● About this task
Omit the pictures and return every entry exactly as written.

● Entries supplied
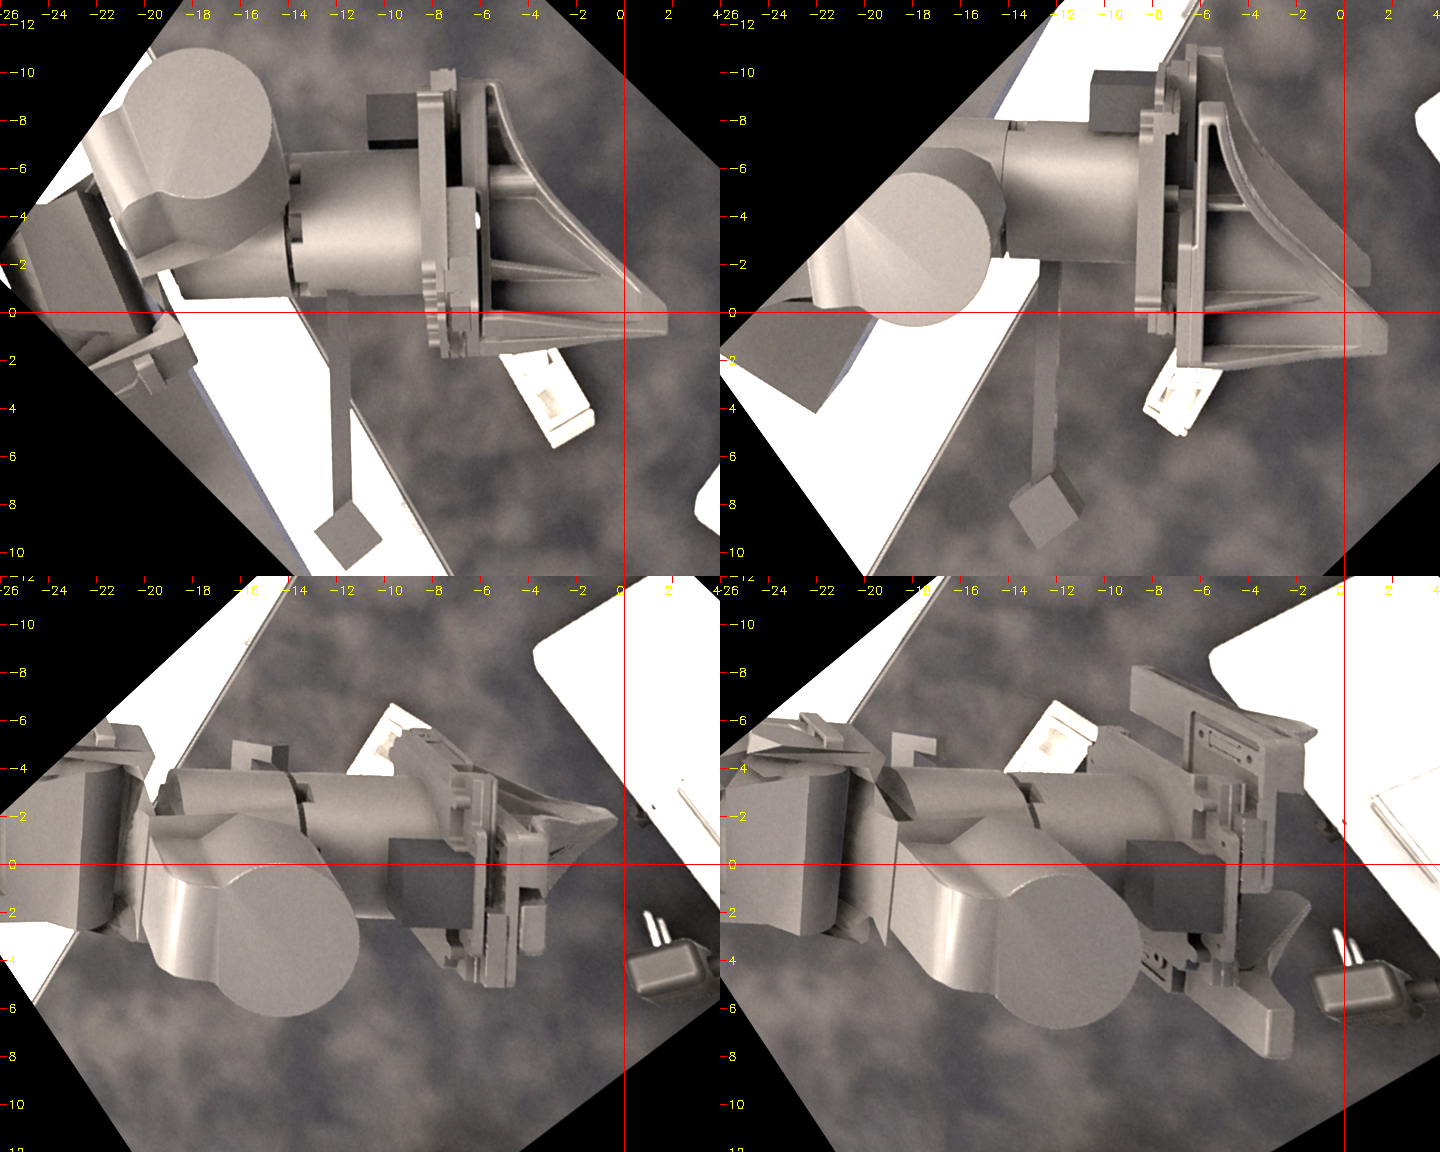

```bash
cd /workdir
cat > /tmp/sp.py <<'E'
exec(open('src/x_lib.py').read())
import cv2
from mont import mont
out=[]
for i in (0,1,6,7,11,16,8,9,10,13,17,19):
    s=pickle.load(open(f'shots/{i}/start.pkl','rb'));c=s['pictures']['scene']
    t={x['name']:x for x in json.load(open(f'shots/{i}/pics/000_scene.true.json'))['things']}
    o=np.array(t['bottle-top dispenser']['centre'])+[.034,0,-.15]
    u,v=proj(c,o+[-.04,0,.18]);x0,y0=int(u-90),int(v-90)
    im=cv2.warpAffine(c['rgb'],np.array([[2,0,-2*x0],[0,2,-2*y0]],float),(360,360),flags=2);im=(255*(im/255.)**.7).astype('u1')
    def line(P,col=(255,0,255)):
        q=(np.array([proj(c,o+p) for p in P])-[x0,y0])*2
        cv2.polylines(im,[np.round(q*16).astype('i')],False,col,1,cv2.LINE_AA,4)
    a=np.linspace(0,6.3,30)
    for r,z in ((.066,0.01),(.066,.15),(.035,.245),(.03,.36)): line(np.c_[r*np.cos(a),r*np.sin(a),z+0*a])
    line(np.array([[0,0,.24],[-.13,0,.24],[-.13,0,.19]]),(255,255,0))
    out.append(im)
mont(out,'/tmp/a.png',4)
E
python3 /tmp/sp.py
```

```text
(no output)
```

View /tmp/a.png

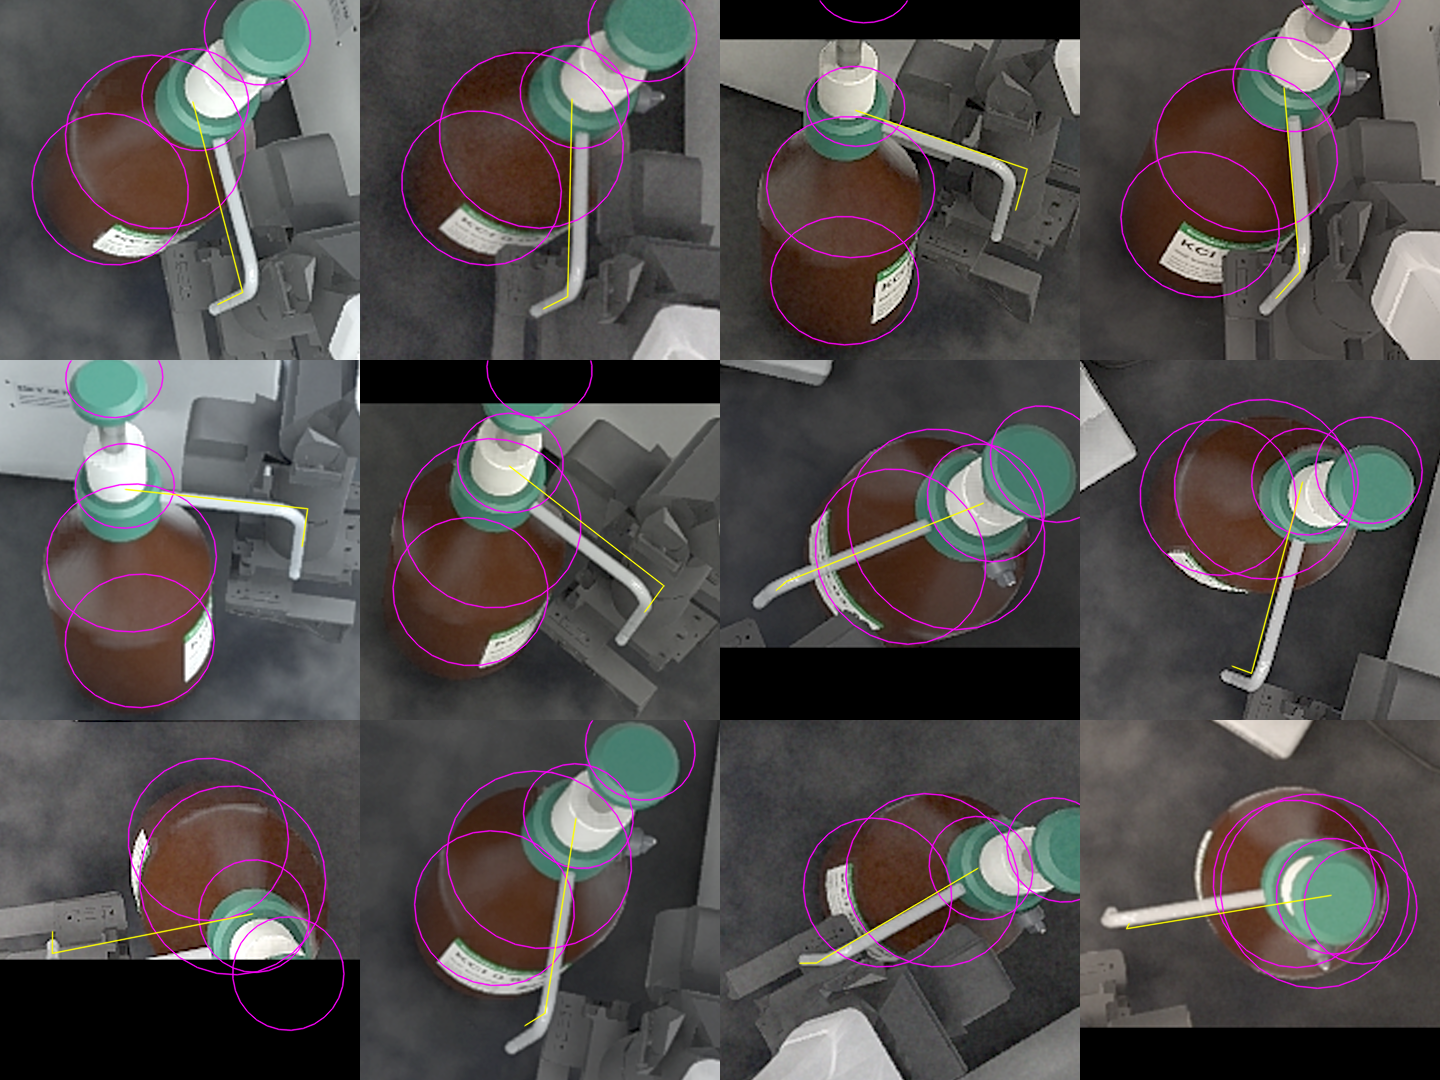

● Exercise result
```bash
cd /workdir
cat > /tmp/sp.py <<'E'
exec(open('src/x_lib.py').read())
import cv2
from mont import mont
out=[]
for i in (0,1,6,7,11,16,8,9,10,13,17,19):
    s=pickle.load(open(f'shots/{i}/start.pkl','rb'));c=s['pictures']['scene']
    t={x['name']:x for x in json.load(open(f'shots/{i}/pics/000_scene.true.json'))['things']}
    o=np.array(t['bottle-top dispenser']['centre'])+[.034,0,-.15]
    u,v=proj(c,o+[-.04,0,.18]);x0,y0=int(u-90),int(v-90)
    im=cv2.warpAffine(c['rgb'],np.array([[2,0,-2*x0],[0,2,-2*y0]],float),(360,360),flags=2);im=(255*(im/255.)**.7).astype('u1')
    def line(P,col=(255,0,255)):
        q=(np.array([proj(c,o+p) for p in P])-[x0,y0])*2
        cv2.polylines(im,[np.round(q*16).astype('i')],False,col,1,cv2.LINE_AA,4)
    a=np.linspace(0,6.3,30)
    for r,z in ((.066,0.01),(.066,.15),(.035,.245),(.03,.36)): line(np.c_[r*np.cos(a),r*np.sin(a),z+0*a])
    line(np.array([[0,0,.24],[-.13,0,.24],[-.13,0,.19]]),(255,255,0))
    out.append(im)
mont(out,'/tmp/a.png',4)
E
python3 /tmp/sp.py
```

```text
(no output)
```

View /tmp/a.png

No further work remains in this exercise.